Его схватила такая спазма, что я забыл даже о землетрясении, казалось, он уже не задышит вновь... Но уже совсем черный, он перевернулся на колени и как-то сумел встать, воздел руки к небу... В горле забулькало, захрипело, и он громко крикнул: "О, Аполлон!.." Он качался, но стоял. Потом повернулся к человеку, принесшему его, и сказал хрипло, но уже твердо: "Благодарю тебя, Сирий. Можешь идти". Тот посмотрел на меня - я кивнул, и он ушел. Я помог мальчику снова сесть, опустился на колени возле... Он еще не начал говорить, когда меня коснулся какой-то холод, но я решил, что это землетрясение подходит...

- Теперь молчи, - говорю, - а то снова начнется.

- Я могу умереть. Я боялся раньше... - Он говорил осторожно, обращаясь со своим голосом, как с загнанной лошадью; он был очень слаб. - Но если успею сказать, то я могу умереть. Ипполит... за что ты его проклял... это неправда!..

- Молчи, с этим покончено. Боги будут судить...

- Так пусть они услышат меня!.. Пусть они меня удушат, если я лгу!..

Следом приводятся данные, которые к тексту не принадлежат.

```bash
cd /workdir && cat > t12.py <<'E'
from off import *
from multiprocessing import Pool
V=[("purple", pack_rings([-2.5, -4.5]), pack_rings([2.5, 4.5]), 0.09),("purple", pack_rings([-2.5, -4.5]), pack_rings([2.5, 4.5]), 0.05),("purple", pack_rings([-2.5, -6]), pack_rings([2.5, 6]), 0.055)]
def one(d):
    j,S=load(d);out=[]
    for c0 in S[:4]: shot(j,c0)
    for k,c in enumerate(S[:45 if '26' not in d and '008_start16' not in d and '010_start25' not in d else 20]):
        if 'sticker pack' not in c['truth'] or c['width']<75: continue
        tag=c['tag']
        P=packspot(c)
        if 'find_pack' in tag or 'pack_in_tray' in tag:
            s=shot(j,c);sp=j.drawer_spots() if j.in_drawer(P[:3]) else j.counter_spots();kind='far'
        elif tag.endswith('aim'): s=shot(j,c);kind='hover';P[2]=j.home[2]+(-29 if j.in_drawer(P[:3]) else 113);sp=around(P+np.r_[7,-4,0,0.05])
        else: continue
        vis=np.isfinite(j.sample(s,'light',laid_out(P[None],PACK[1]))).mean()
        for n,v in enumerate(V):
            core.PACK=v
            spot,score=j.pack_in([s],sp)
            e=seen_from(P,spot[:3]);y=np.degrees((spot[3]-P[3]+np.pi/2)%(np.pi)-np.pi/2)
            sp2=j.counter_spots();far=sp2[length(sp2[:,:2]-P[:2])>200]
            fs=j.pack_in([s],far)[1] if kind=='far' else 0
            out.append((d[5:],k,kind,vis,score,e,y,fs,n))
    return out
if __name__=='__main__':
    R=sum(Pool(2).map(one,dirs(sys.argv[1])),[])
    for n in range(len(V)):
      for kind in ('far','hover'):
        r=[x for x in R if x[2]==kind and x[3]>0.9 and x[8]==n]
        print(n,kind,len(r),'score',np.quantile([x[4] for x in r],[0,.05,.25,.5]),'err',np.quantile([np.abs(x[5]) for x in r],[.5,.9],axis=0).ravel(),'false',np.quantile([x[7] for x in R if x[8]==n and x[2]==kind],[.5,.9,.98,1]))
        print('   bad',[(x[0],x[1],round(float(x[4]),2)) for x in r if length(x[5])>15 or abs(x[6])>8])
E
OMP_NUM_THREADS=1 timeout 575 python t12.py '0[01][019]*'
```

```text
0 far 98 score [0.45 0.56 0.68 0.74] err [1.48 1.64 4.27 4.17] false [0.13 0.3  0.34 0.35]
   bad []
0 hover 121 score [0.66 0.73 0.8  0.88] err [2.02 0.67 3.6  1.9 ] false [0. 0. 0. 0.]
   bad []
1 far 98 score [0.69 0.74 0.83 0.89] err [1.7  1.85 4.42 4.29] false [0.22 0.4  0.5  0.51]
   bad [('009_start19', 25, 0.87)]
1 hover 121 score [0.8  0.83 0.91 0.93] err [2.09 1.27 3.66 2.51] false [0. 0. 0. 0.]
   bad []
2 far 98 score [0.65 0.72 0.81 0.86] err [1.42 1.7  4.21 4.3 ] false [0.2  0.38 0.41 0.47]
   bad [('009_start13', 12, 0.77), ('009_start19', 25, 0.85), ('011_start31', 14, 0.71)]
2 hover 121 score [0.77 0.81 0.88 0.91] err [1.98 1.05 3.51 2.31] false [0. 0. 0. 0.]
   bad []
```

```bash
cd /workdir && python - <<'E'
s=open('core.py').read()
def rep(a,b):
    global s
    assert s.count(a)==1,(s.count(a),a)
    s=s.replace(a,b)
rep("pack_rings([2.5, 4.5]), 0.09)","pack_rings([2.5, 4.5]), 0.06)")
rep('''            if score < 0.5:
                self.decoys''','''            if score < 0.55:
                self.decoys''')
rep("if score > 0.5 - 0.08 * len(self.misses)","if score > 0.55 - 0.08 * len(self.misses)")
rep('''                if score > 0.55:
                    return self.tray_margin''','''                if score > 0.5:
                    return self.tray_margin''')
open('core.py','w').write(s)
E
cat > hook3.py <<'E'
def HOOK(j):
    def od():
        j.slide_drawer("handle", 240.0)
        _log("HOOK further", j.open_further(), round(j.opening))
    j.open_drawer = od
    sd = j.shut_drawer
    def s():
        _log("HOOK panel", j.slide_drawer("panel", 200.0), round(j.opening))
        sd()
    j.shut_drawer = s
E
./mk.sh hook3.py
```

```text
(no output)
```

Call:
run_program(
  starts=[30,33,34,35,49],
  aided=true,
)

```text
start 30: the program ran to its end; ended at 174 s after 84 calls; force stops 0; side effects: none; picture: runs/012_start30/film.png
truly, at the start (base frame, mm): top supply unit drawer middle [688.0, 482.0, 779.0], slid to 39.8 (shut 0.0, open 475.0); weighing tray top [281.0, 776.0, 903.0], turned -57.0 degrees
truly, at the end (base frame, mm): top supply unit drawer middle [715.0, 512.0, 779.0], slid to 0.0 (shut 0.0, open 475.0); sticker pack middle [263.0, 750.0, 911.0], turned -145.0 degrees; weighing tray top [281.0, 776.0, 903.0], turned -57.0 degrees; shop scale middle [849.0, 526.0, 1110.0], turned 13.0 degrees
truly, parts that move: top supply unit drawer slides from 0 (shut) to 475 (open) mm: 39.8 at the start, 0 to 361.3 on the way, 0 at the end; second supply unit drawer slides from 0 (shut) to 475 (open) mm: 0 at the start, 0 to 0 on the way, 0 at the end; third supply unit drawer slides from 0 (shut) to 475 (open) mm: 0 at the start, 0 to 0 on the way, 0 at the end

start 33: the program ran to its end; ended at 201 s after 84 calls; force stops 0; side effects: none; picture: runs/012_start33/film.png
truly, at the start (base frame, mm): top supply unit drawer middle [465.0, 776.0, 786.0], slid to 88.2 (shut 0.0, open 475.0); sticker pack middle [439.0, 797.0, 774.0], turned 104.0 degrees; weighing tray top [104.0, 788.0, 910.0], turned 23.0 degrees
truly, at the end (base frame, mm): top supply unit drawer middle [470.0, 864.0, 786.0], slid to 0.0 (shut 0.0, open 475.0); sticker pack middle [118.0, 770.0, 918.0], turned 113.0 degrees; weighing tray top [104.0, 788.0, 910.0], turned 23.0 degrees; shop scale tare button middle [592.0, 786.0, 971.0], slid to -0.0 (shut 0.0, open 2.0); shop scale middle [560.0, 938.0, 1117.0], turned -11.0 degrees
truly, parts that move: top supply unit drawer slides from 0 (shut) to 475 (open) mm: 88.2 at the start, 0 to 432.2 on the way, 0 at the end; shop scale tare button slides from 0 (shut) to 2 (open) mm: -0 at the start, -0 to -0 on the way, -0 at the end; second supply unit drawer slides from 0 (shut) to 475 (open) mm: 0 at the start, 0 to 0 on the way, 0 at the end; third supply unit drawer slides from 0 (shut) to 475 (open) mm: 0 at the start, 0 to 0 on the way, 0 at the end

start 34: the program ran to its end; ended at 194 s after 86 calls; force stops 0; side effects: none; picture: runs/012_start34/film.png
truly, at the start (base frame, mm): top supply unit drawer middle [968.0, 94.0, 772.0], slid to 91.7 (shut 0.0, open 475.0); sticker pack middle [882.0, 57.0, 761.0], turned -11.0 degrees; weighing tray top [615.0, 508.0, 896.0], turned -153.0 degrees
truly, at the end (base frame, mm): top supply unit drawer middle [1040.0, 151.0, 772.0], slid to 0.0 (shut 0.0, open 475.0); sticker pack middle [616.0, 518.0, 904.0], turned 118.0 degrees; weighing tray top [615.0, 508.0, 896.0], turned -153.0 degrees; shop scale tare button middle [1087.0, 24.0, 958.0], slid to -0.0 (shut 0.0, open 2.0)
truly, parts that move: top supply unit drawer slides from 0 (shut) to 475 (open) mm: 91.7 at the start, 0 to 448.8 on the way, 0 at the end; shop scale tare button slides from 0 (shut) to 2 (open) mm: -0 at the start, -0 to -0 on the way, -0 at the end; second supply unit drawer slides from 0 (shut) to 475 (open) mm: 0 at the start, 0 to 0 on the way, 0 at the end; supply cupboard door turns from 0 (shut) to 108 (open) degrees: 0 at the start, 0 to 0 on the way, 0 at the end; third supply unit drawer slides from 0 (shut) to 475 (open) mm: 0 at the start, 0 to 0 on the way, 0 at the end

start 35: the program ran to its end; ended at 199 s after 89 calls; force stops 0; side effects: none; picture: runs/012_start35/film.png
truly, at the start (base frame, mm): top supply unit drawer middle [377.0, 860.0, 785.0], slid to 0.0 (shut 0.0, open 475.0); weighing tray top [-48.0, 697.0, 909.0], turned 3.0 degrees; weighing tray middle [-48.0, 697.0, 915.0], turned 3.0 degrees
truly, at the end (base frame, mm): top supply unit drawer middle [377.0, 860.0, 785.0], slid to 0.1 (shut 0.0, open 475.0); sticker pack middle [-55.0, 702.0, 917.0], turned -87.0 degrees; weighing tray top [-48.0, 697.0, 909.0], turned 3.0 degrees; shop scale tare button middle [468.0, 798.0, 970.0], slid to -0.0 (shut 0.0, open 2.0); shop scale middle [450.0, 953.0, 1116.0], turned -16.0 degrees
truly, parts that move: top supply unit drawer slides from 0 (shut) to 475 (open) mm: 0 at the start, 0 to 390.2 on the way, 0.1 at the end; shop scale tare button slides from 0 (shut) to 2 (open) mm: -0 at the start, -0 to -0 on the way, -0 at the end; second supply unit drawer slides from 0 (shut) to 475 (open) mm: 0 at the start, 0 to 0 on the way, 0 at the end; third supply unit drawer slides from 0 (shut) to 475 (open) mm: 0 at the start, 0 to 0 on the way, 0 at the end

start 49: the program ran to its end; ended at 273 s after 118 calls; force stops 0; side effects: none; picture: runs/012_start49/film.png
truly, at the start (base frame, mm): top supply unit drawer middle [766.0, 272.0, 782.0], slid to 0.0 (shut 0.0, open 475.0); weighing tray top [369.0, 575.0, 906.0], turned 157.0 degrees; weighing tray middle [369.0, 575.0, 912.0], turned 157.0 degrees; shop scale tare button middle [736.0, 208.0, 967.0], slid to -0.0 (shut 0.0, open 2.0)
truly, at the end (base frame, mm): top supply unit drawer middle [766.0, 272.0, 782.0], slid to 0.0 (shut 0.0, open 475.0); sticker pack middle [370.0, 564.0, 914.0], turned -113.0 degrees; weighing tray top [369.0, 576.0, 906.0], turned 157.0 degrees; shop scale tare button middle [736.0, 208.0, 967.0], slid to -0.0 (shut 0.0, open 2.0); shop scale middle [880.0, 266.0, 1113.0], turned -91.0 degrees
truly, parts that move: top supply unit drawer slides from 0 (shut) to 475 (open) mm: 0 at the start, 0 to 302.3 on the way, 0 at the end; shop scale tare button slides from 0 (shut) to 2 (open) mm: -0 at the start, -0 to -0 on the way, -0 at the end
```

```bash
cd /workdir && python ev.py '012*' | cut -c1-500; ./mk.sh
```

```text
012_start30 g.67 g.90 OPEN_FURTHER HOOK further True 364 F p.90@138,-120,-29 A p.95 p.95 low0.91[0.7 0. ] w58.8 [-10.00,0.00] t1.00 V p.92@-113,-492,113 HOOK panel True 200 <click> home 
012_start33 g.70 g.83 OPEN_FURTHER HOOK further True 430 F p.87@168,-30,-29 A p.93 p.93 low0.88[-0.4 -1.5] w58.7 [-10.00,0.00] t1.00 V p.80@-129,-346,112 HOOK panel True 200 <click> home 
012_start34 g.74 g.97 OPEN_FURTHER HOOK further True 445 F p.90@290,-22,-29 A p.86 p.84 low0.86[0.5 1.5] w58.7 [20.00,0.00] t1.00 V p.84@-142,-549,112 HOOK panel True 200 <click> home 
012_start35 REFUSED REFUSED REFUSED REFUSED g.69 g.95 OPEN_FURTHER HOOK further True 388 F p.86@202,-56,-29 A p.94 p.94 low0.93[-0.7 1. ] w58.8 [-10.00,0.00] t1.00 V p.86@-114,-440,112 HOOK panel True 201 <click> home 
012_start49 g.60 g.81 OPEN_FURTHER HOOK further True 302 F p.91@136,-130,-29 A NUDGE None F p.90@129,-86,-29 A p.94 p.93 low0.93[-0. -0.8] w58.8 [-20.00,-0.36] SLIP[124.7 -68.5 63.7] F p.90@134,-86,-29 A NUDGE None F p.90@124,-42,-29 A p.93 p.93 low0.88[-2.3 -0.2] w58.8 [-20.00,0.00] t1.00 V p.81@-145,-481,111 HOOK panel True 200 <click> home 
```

Глаза его расширились, он снова стал ловить воздух; потом задышал спокойно, но дальше говорил шепотом, чтоб сберечь силы. Так, должно быть, выглядят грабители в царской гробнице: бледные и говорят шепотом.

- Он сказал "нет". Это она просила его, она... - Его пальцы скребли землю, - ...в Афинах. Я слышал!..

Я смотрел, не глядя, прямо перед собой; и знал - рана смертельна. Скоро придет боль, скоро пойдет кровь... Мальчик протянул ко мне руку, и я взял ее, хоть почти не думал о нем в тот момент. Только бог может понять, сколько выстрадал он, не просто сын - критянин, для которого мать - это бог на земле...

Он помолчал, потом воровской голос зашептал дальше:

- Я тогда чуть не умер. Я и его ненавидел за то, как он обозвал ее тогда... Но он сказал мне после: "Я был не прав, что рассердился. Ведь она доверилась мне..." Он пришел ко мне на другой день, когда я заболел, и сказал, что просит у меня прощения. И еще сказал: "Не бойся, Акам. Я не скажу ни отцу, ни кому другому на земле. Я бы поклялся тебе в этом, но клятва богу значит больше; а я дал обет Асклепия, который связывает человека до самой смерти".

У меня не хватило сил даже на то, чтобы попросить его "Хватит", и он продолжал:

- Понимаешь, это была тайна ее болезни, потому он должен был ее хранить.

Передо мной возник образ той женщины. В синяках, как рабыня, и страх тоже рабский, и рабская ложь... Если б ее рассказ был правдой - она исцарапала бы ему лицо, укусила бы его... Его рваная туника, вырванные волосы - это она тянула его к себе, а не отталкивала; синяки на плечах и шее были знаками не похоти его, а гнева - так лев ярится, видя решетки западни со всех сторон... Когда она закричала, он схватил и тряс ее в слепом бешенстве, забыв свою силу; но я-то, я - как я мог этого не понять?!